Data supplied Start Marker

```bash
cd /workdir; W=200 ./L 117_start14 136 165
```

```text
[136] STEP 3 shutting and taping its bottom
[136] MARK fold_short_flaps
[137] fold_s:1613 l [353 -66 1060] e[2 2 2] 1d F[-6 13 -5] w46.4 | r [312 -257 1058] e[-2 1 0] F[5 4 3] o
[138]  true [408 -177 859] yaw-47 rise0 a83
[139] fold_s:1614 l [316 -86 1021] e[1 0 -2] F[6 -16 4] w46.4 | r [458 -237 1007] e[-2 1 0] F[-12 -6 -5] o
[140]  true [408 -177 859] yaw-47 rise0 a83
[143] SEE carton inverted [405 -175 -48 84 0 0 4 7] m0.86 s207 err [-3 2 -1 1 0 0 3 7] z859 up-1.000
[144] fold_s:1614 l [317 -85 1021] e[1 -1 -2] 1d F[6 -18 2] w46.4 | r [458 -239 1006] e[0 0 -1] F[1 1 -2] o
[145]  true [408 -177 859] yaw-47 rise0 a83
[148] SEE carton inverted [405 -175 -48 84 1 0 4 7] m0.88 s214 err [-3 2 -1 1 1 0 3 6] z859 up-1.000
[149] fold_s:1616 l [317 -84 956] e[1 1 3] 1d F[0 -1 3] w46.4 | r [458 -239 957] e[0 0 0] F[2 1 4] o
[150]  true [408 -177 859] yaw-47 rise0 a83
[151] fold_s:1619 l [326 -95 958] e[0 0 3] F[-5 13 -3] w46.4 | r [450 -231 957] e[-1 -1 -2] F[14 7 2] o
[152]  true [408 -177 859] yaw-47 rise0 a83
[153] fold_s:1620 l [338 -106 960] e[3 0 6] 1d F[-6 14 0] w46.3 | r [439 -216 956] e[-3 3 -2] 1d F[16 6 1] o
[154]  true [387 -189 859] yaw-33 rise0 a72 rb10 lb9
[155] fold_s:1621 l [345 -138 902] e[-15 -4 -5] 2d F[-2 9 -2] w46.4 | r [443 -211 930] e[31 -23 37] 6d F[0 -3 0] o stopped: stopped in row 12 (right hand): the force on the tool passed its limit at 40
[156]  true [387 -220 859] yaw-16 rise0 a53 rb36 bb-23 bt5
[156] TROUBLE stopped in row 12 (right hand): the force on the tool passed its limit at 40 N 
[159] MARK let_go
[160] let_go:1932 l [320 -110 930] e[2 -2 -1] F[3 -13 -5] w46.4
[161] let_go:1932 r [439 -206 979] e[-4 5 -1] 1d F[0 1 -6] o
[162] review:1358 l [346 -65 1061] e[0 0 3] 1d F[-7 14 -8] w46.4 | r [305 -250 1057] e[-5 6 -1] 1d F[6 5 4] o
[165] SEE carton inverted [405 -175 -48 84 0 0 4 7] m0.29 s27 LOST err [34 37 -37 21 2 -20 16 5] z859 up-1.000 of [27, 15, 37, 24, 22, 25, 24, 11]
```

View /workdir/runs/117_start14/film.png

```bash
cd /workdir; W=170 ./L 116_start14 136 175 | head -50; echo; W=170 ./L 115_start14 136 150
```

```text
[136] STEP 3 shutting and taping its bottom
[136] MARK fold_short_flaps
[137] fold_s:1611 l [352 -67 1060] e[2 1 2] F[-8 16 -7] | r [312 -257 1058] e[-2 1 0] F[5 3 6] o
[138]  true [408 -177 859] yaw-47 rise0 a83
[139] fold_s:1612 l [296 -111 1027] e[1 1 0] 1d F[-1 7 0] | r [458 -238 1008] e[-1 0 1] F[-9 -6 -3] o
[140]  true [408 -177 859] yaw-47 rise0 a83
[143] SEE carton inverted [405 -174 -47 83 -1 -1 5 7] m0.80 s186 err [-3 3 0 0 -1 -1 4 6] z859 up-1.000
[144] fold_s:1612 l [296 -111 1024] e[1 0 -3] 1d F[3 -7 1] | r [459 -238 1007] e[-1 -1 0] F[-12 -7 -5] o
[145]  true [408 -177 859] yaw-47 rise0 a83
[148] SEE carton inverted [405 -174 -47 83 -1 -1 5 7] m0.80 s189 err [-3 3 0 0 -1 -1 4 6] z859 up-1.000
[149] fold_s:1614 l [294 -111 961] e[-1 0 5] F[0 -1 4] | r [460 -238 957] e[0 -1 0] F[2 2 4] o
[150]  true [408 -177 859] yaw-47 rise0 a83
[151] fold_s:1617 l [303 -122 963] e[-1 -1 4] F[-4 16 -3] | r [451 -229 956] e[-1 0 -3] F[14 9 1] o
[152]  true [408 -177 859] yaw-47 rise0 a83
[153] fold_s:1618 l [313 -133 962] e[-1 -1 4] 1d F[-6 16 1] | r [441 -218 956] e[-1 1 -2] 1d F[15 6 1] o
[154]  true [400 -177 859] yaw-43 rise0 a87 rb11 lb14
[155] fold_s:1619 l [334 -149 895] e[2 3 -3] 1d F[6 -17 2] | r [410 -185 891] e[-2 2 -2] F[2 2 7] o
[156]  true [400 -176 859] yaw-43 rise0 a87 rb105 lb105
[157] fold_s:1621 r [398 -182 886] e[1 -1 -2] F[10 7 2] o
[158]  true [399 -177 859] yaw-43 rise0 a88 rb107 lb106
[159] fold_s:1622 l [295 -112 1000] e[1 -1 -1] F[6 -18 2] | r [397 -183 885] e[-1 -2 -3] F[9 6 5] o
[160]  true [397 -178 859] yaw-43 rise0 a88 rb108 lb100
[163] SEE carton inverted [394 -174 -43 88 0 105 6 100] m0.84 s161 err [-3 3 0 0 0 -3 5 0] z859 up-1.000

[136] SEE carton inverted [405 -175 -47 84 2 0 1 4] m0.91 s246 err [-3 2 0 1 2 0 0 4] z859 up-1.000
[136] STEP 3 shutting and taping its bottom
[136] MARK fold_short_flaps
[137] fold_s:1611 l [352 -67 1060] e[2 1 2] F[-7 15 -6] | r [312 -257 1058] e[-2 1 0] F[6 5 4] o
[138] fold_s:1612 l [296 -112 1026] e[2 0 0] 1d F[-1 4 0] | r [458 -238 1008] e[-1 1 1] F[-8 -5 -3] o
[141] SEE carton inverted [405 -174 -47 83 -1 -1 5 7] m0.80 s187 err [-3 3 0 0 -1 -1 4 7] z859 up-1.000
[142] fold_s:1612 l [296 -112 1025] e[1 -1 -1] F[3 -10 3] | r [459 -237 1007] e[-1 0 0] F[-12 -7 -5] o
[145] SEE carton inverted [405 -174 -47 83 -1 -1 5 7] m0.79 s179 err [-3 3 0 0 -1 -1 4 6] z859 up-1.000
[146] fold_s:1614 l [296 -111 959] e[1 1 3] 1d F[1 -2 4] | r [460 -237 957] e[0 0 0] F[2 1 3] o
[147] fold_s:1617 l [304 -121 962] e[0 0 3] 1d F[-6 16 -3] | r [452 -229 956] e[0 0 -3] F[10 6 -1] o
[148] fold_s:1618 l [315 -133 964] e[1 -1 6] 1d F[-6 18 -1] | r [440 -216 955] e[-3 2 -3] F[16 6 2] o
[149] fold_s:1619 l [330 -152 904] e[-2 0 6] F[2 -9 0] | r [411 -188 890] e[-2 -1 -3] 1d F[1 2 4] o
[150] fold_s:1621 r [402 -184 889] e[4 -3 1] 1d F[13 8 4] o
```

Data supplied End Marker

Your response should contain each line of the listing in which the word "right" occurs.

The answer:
[155] fold_s:1621 l [345 -138 902] e[-15 -4 -5] 2d F[-2 9 -2] w46.4 | r [443 -211 930] e[31 -23 37] 6d F[0 -3 0] o stopped: stopped in row 12 (right hand): the force on the tool passed its limit at 40
[156] TROUBLE stopped in row 12 (right hand): the force on the tool passed its limit at 40 N 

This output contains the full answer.